- Born: March 30, 1906 Fredericton, New Brunswick
- Died: November 15, 1979 (aged 73) Halifax, NS
- Education: Halifax Academy; Dalhousie University; the Nova Scotia College of Art (graduated 1928); Chelsea School of Art in London, England; the Académie Colarossi in Paris; and the University of Toronto
- Known for: Maritime artist; Official War Artist for the Navy; author and illustrator
- Spouse(s): Alice Mary "Mollie" Bell (m. August 29, 1934); Margaret MacNeil (m. August 16,1966)
- Children: Margaret Bell "Margot" Mackay (1942- )

= Donald Cameron Mackay =

Canadian artist (1906–1979)

Donald Cameron Mackay (1906–1979) was a Maritime artist; an Official War Artist for the Royal Navy of Canada; an author and illustrator.

== Career ==
Mackay was born in Fredericton, New Brunswick. In 1912, he moved with his family to Nova Scotia. His major training as an artist took place at the Nova Scotia College of Art (today NASCAD) with Henry Mortikar Rosenberg, graduating in 1928. In 1929, Mackay did graduate studies at the Chelsea School of Art in London, England, where, among his other teachers was Graham Sutherland. He then studied in France at the Académie Colarossi in Paris and at Heatherley's School of Art in London. In 1930, he moved to Toronto, Ontario, where he worked as an illustrator and studied at the University of Toronto extension department with Arthur Lismer. In Toronto, Mackay became a teacher at Northern Vocational School and at the Art Gallery of Toronto (now the Art Gallery of Ontario).

In 1934, he married and together with his wife, returned to Halifax, where he began work as an instructor and later as vice-principal at NASCAD. Besides his job at the College, Mackay was employed as a lecturer at Dalhousie University.

Already in the Royal Canadian Navy Volunteer Reserve, Mackay entered active service in 1939 as a lieutenant. While primarily employed in the Intelligence Branch, Mackay did drawing, painting and camouflage at sea. From 1943, to 1944, he worked as an Official War Artist for the Navy, painting on Newfoundland's east coast and retiring from the Navy in 1945.

In 1951, he became principal at NASCAD, retiring in 1971. In 1951 his four murals were installed in the Halifax Memorial Library's main floor. They are in tribute to the Navy, Army, Air Force and Merchant Navy. Mackay also was a writer and an expert on old silver and heraldry. He was co-author and illustrator of "Master Goldsmiths and Silversmiths of Nova Scotia" (with Harry Piers, 1948); and author of "Silversmiths and Related Craftsmen of the Atlantic Provinces" (1973). He illustrated many books and periodicals as well. He died in Halifax in 1979.
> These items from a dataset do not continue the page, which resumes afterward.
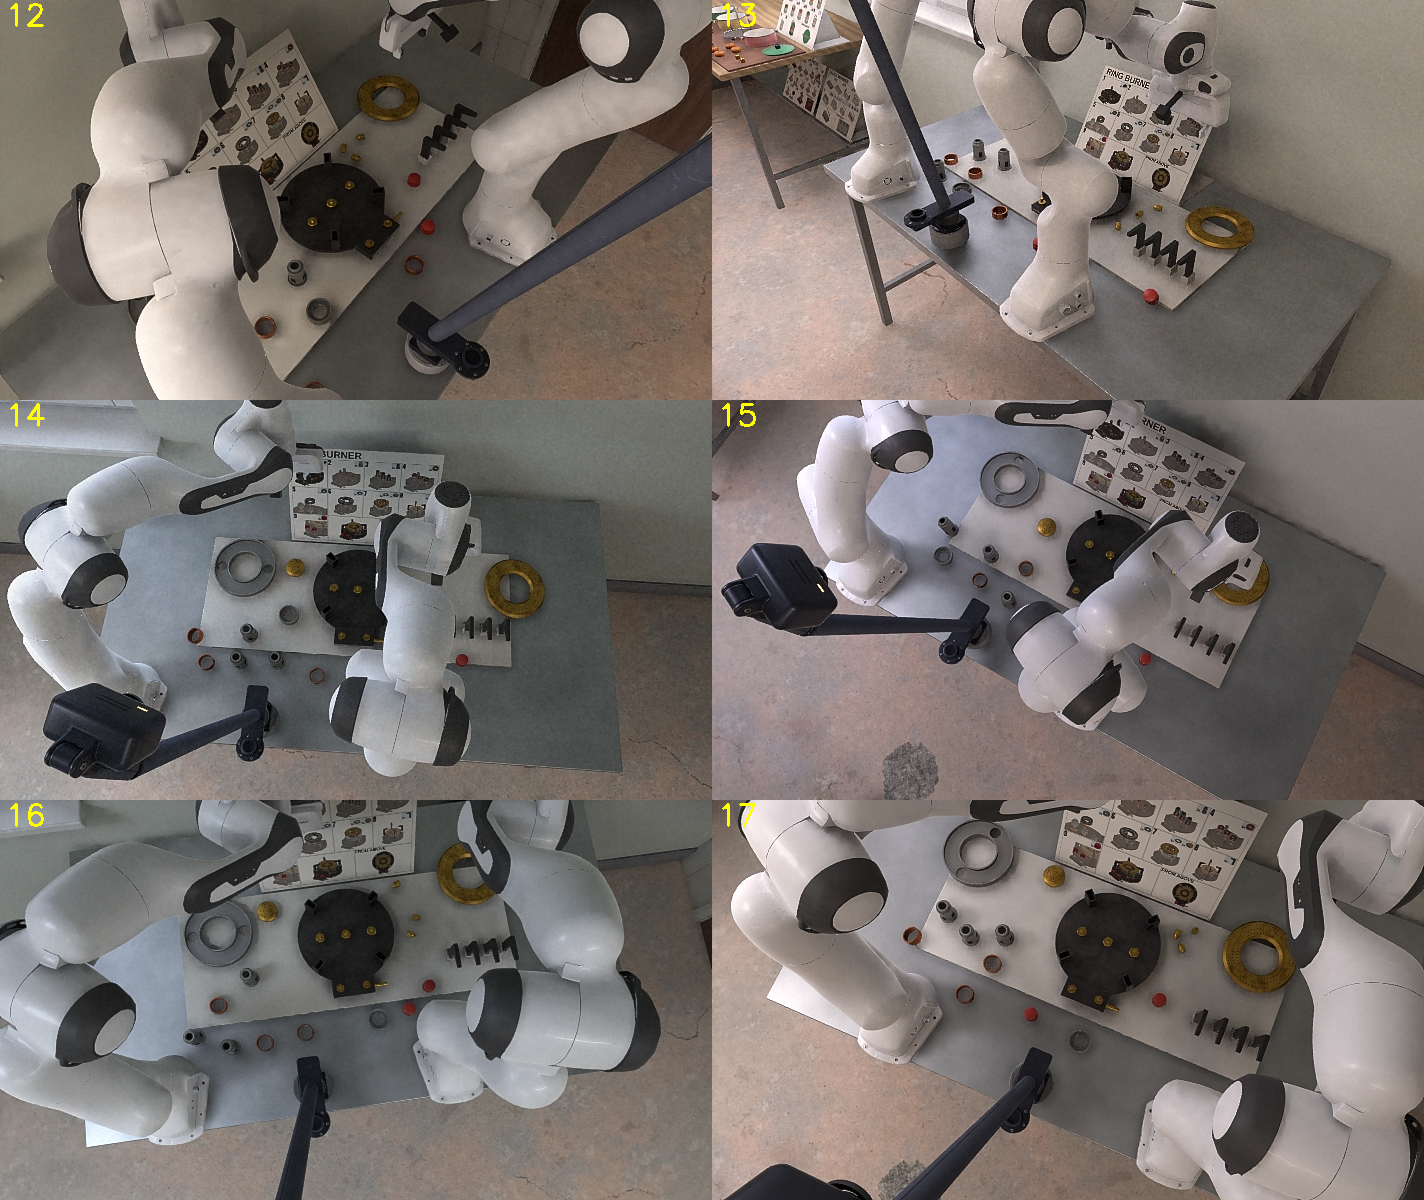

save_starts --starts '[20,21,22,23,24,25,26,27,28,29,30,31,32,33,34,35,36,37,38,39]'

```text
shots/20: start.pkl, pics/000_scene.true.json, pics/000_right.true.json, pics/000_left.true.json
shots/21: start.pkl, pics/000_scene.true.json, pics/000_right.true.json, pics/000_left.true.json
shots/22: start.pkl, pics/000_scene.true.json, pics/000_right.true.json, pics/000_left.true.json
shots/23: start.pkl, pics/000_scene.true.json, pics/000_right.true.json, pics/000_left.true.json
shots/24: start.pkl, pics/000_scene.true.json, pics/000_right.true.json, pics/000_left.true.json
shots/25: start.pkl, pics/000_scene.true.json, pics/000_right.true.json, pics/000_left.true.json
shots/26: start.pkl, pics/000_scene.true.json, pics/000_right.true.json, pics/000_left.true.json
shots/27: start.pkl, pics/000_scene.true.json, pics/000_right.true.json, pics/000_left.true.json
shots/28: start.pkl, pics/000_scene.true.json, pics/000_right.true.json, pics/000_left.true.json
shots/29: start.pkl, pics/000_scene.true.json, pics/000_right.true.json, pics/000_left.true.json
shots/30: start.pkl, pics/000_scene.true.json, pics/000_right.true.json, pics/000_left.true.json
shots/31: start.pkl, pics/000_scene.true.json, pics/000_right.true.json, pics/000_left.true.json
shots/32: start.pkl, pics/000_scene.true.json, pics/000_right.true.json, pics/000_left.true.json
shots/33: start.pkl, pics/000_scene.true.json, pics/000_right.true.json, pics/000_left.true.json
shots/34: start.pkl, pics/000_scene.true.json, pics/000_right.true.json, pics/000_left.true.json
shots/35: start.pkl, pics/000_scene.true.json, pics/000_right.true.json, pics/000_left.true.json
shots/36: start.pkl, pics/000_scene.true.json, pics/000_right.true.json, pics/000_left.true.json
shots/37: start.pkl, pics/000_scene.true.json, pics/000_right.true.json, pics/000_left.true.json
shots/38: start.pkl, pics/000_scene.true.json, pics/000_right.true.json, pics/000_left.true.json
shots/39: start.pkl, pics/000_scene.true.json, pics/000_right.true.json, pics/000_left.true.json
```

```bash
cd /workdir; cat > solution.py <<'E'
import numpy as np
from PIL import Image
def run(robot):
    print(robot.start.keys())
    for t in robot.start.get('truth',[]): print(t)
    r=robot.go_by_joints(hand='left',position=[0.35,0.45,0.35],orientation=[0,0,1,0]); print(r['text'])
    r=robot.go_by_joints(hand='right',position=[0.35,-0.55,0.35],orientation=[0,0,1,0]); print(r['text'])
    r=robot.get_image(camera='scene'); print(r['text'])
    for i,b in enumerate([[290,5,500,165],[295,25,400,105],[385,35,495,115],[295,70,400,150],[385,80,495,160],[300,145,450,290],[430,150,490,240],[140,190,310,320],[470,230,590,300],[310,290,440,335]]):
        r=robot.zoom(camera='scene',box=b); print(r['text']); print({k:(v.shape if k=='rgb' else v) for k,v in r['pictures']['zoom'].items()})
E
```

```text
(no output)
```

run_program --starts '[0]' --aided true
An exhibition of his drawings, etchings, watercolours, and sketchbooks are in the collection of the Dalhousie University Archives. A show of these works was organized by curated by Gemey Kelly for the Dalhousie University Art Gallery in 1989.

== Memberships ==
Mackay was a member of many societies and served on many boards such as the Nova Scotia Society of Artists (1931); The Artists' Society of London (Eng., 1931); The Canadian Society of Graphic Art (1955); Maritime Art Association (1937); Nova Scotia Museum of Fine Art (1936); the Canadian Society for Education through Art; Fellow, Royal Society of Arts (1955); and Canada Arts Council.

== Selected public collections ==
He is represented in the collections of the Canadian War Museum; New York Public Library; N.S. Museum of Fine Arts; Art of the
Western Hemisphere Collection (New York); Dalhousie University and other public collections.

== Honours ==
Among his awards he received a Silver Medal from the Royal Institute of Canadian Architects; "Allied Arts Medal" (1955), was made a Fellow, Royal Society of Arts (1955); and he received a Canada Council Fellowship, and a Visitor's Grant from the British Council.